The system missed the pneumothorax and described the chest radiograph as normal. Because the platform allowed only a single free image analysis, I was unable to evaluate the elbow X-ray.
11. Chester (Chest AI Radiology Assistant)
Chester is an experimental chest X-ray AI developed as a research project rather than a clinical product. Importantly, the developers explicitly state that it is not intended for medical use.
The model missed the pneumothorax and reported a normal chest examination. It also declined the elbow study because the system is limited to chest imaging. Unlike the commercial products in this test, Chester’s performance should be viewed in the context of a research prototype that openly acknowledges its limitations.
The Most Interesting Comparison
The final three systems reveal an important distinction. All three represent models specifically built for radiology image interpretation. All three missed the pneumothorax.
The contrast is notable. A research prototype openly labeled as experimental performed similarly on the chest radiograph to products whose commercial positioning places greater emphasis on image interpretation.

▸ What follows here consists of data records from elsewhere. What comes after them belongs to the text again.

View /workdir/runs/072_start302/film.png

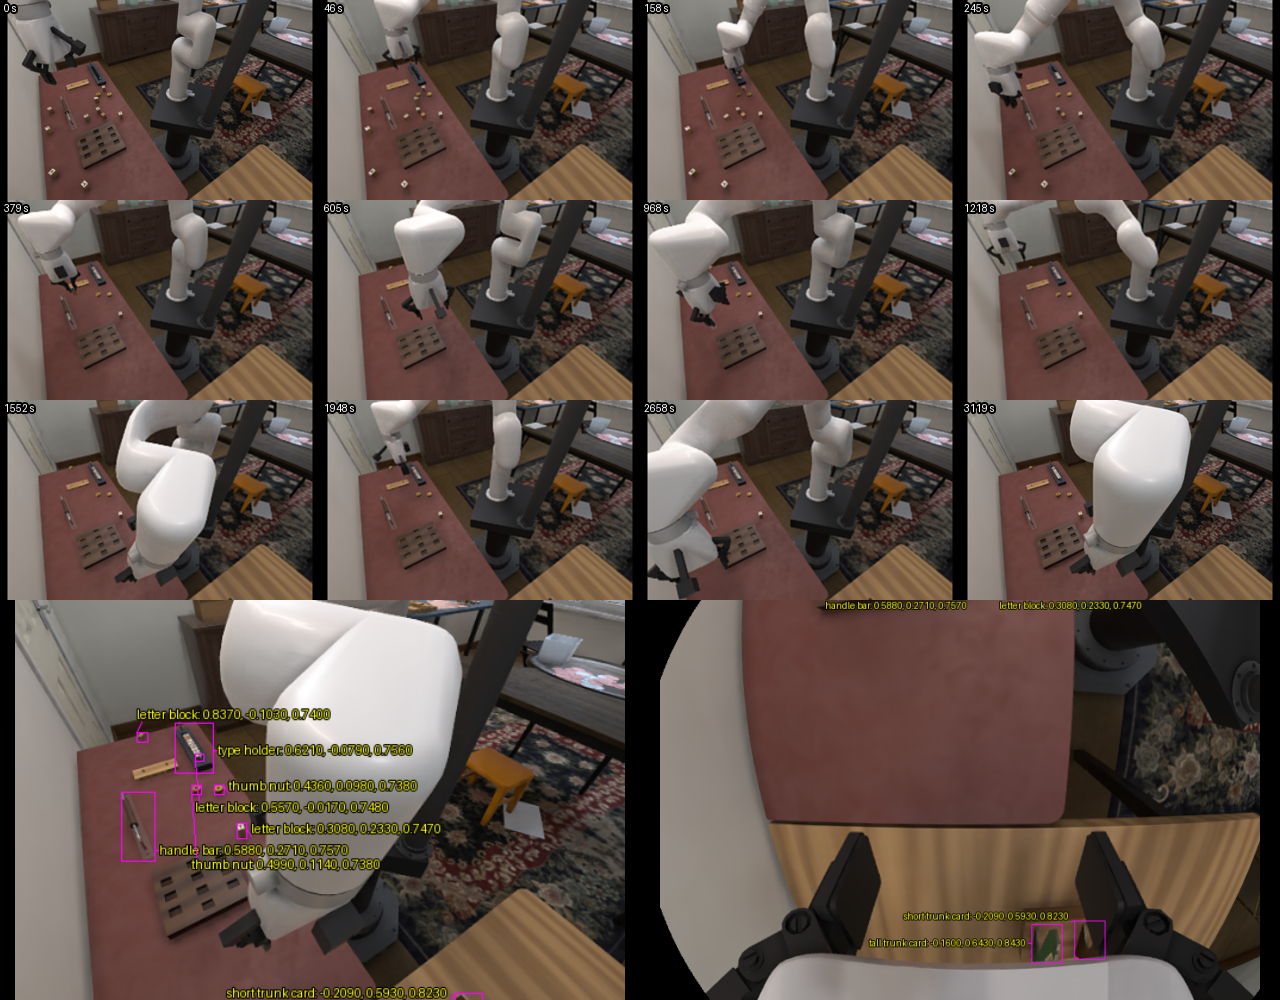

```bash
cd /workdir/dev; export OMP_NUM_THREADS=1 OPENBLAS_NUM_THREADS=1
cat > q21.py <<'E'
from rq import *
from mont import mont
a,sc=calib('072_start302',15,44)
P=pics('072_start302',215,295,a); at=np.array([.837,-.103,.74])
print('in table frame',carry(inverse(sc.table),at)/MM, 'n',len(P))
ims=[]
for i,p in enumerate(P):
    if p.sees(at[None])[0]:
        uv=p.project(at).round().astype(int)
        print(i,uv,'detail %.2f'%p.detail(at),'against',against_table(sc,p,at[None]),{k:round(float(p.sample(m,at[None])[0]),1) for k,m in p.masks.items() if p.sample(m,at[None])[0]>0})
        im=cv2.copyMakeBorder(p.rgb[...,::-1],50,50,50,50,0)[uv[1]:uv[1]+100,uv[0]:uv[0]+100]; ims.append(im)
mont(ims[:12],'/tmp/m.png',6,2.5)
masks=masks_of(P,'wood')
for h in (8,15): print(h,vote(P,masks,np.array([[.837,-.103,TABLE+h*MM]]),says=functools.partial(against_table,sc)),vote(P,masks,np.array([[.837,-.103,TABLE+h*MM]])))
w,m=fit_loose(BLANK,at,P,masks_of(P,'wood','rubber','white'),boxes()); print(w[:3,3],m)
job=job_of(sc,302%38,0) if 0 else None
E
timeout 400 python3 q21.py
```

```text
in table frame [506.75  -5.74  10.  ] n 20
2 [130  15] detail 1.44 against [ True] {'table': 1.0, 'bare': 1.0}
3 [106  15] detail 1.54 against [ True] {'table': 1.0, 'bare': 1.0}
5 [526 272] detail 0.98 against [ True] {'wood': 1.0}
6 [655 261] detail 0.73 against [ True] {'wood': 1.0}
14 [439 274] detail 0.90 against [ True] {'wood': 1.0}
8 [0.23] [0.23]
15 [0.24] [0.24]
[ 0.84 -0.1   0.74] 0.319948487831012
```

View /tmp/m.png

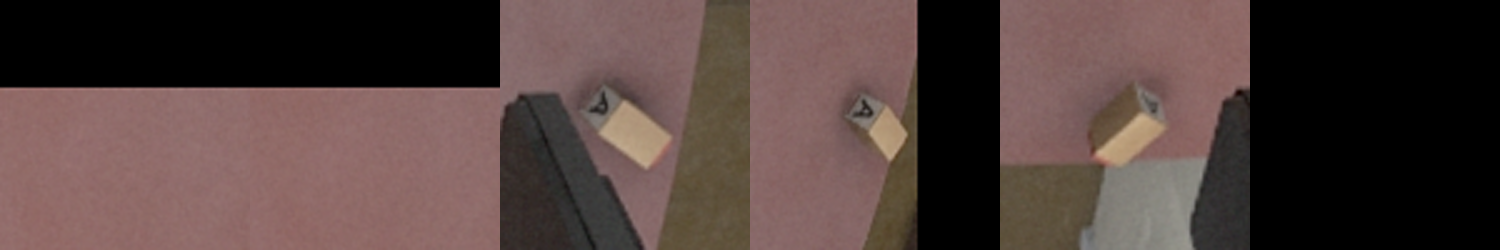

Overall, this was the biggest disappointment for me. I fully expected some models to fail X-ray interpretation. I did not expect commercial models marketed for this purpose to also perform so poorly. In addition, the failure arrived the same way as all the others, in the form of a beautifully written formal radiology report.
Final Thoughts
The elbow radiograph demonstrated that several modern AI systems can recognize a common orthopedic injury from a single image. The chest radiograph exposed a different reality. Across eleven services, no system successfully identified the left apical pneumothorax.
That outcome does not mean medical image AI lacks value. It does suggest that performance remains highly dependent on the type of image, the nature of the abnormality, and the safeguards in place for deployment.
If a model can correctly diagnose a displaced pediatric supracondylar fracture while overlooking a pneumothorax on a chest X-ray, users should be cautious about assuming competence transfers from one imaging task to another.
The lesson from this test was not that the models were uniformly poor. It was that they were selectively good, and you can’t tell one from the other based on their marketing or user instructions. If you’re using AI in clinical practice or evaluating these tools for your organization, beware the trap. They produce beautiful formal reports, but differentiating truth from fabrication requires you to know how to read your own X-rays!